Worse still, for Ofcom, the new government has only just started a review of local TV services, and might yet decide to make use of the interleaved spectrum, so no decision can be made on that until the coalition reaches some conclusions on that.
But assuming the coalition leaves the regulator alone then Ofcom will prepare an auction plan for the 600MHz frequencies next year, leaving the interleaved spectrum to some future date depending on what the government decides. That would see the 600MHz band on the auction block by the end of 2011 - but it's a big assumption to make. ®
BBC Alba - a total waste of money
Thank fuck BBC Alba only gets money for 2 or 3 three hours of bagpipes and shortbread broadcasting every week. BBC Alba's ratings are too low to even measure.This is public money getting pissed down the drain. And it's costing tens of thousands per viewer-hour. It would be cheaper to put on a weekly live show in Gaelic at a theatre and FLY in every Gaelic speaker in Scotland to see it.
There are more Urdu or Hebrew speakers in Scotland than there are Gaelic speakers. But they don't get their own TV channel funded by the Beeb. The Gaels could barely fill Hampden Park.

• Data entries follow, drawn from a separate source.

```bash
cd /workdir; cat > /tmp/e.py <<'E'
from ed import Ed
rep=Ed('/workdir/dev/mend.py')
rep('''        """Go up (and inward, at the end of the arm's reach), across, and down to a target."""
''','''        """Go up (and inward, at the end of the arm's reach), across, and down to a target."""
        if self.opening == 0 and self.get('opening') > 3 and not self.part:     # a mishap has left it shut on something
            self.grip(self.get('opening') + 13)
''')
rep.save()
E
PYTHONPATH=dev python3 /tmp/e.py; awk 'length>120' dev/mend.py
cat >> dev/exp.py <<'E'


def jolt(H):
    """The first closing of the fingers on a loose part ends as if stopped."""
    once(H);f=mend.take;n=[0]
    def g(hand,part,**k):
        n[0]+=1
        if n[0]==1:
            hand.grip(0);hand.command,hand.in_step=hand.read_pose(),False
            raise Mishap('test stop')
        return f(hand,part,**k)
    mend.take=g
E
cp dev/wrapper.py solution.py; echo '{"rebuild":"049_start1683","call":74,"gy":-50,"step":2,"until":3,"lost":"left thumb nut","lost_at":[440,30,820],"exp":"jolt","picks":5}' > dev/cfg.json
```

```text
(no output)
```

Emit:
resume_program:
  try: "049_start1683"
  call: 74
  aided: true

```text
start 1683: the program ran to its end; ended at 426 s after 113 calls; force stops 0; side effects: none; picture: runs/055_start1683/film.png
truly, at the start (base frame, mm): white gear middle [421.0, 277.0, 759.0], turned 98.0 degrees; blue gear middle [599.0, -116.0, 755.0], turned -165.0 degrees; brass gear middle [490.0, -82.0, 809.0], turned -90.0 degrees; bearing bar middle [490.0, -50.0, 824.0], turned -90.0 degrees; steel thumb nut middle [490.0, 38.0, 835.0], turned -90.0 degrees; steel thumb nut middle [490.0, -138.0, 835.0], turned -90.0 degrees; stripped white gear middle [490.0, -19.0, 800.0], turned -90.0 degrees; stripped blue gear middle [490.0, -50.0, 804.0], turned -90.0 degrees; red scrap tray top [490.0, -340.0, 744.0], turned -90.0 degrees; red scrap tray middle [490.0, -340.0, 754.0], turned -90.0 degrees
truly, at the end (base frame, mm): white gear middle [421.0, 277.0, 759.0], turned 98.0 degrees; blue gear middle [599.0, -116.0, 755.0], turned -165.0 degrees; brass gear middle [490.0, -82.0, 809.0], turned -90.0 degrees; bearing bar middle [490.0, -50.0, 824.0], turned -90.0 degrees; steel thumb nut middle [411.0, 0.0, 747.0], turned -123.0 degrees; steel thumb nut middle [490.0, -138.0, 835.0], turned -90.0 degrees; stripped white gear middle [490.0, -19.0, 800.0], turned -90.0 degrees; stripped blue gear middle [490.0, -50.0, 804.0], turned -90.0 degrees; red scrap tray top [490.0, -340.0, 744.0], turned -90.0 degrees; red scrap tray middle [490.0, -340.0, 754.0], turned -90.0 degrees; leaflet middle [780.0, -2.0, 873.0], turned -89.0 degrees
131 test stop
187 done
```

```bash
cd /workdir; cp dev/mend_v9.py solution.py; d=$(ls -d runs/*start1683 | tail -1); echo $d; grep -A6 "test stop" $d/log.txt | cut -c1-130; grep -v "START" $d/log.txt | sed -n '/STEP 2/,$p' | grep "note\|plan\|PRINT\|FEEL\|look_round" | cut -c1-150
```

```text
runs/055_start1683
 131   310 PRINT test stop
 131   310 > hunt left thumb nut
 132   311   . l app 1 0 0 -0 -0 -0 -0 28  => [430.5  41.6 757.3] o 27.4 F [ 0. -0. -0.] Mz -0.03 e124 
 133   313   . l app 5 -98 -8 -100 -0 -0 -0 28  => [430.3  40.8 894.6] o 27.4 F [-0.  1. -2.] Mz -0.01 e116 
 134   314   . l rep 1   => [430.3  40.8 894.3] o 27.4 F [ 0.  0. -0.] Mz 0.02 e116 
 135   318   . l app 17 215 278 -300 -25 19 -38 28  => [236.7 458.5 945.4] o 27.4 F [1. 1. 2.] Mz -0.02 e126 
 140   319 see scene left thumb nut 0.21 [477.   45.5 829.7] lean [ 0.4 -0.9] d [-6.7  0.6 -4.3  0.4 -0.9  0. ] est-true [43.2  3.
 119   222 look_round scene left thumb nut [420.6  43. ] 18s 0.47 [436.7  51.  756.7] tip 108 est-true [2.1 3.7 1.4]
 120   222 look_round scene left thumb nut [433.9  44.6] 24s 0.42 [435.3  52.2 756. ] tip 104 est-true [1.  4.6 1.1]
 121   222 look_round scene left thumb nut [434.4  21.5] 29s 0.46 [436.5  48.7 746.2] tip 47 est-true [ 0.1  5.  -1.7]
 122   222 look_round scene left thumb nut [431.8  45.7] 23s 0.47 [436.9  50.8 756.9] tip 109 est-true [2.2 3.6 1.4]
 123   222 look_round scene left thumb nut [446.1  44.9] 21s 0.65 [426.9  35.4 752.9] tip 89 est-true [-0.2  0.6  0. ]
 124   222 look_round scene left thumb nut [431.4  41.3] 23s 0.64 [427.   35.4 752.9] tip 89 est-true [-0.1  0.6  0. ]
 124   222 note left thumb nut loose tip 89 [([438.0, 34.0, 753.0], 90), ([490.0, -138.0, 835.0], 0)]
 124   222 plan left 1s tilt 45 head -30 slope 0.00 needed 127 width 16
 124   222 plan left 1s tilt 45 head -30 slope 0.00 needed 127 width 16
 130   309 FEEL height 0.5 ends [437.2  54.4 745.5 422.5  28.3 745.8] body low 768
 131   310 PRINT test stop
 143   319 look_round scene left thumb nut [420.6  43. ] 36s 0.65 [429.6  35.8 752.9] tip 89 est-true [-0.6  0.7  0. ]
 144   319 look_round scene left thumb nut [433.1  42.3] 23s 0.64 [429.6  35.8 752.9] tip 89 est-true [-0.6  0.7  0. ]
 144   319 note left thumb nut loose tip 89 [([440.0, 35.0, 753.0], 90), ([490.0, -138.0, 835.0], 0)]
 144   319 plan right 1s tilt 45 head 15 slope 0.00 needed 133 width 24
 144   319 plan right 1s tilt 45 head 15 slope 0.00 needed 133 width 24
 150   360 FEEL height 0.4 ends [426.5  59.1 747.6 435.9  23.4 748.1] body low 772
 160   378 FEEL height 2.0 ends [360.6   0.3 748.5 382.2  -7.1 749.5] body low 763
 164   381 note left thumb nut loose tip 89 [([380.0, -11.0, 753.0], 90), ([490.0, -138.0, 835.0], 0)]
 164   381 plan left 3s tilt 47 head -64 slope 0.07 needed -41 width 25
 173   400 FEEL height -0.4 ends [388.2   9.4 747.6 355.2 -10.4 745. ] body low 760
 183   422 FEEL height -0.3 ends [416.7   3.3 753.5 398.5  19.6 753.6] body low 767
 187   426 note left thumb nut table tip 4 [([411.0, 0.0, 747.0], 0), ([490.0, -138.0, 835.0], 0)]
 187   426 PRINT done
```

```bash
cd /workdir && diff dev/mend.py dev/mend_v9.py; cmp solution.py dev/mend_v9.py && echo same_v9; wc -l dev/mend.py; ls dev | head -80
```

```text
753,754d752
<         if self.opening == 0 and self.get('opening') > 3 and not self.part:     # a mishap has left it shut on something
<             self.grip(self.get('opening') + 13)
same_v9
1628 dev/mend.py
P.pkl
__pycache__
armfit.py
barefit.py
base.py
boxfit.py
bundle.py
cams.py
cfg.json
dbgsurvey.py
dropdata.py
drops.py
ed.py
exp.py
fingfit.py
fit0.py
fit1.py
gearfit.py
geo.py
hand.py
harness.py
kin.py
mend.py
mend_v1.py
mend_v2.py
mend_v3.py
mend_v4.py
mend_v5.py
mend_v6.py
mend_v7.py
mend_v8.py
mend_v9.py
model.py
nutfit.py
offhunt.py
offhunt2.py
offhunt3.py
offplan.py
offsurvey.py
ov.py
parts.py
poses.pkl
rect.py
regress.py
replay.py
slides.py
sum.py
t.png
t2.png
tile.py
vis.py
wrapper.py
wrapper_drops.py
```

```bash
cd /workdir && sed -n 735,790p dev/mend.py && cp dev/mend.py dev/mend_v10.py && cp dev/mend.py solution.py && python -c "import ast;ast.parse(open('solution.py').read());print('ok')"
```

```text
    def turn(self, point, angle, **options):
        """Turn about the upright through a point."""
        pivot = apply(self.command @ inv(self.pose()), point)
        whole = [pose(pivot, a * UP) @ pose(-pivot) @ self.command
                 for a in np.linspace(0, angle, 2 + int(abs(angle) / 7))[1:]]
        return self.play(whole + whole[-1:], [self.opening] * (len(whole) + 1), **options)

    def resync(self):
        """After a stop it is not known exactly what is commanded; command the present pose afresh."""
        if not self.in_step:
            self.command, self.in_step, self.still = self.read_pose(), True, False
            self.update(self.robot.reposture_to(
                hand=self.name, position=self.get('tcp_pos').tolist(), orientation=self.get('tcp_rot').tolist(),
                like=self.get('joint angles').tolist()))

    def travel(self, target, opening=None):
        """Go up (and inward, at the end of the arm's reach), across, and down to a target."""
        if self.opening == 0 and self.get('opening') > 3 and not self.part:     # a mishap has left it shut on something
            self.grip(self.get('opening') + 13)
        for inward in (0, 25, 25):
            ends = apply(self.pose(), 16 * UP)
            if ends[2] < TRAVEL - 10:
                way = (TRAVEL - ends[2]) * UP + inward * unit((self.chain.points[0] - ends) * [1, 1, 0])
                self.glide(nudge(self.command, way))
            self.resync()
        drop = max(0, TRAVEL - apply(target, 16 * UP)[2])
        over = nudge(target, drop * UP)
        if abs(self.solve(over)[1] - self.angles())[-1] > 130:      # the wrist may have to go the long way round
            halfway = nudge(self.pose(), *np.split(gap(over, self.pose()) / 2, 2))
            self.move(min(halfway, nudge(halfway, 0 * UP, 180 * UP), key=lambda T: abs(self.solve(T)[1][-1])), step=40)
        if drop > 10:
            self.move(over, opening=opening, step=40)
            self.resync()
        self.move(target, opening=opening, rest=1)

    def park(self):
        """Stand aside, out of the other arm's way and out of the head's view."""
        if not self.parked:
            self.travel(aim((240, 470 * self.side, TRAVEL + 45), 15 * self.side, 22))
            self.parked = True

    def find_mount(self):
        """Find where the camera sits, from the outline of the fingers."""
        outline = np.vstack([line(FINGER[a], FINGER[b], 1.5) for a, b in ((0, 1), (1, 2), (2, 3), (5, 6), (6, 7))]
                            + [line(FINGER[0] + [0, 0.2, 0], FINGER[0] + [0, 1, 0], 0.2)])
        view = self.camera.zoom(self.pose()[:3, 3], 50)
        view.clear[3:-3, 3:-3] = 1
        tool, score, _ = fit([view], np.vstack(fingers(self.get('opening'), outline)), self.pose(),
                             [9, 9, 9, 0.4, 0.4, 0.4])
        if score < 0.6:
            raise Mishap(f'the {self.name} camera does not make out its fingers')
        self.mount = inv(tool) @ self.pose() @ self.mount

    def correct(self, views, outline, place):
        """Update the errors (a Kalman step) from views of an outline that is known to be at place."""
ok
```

BTW, you say BBC Alba is "not being subsidised" and then say it lives off public money. Do you know the meaning of the word "subsidy?
Already used for DVB-T overseas
According to the spreadsheet I got from France's equivalent to Ofcom, the CSA, they plan to use UHF channels 31 to 39 for 1,237 multiplexes of 9,288 total. Six multiplexes per site, a few sites have a seventh mux, called R15 in CSA's document but L8 according to http://en.wikipedia.org/wiki/T%C3%A9l%C3%A9vision_Num%C3%A9rique_Terrestre.
There is EU-wide agreement to clear channels 61 and 62 for 800 MHz phones, meaning that users of sites that are using these channels over here will have to retune at some point in the future. There is no agreement on releasing the 600 MHz channels across Europe and there isn't likely to be one. The UK should not be trying to go it alone with an incompatible frequency range.
Many countries need more UHF channels for their digital switchover because they previously still used some VHF channels in Band I (47-88MHz) and Band III (174-230MHz), and these are now to be cleared EU-wide. We turned off TV transmissions - 405-line black-and-white - in Band I and III in 1985, but other countries used these channels for 625-line colour. DAB is designed to use Band III.
Converting terrestrial TV to HD will require more multiplexes, as the physical layer chosen in the UK is incompatible (DVB-T2 rather than DVB-T) and you can only reasonably get four channels into one multiplex in the chosen mode, at the moment. Five might just be possible in a few years, or if the quality is allowed to suffer the way that some of the commercial SD multiplexes have, but there's little point advertising 'HD' resolution and still having horrible compression artifacts.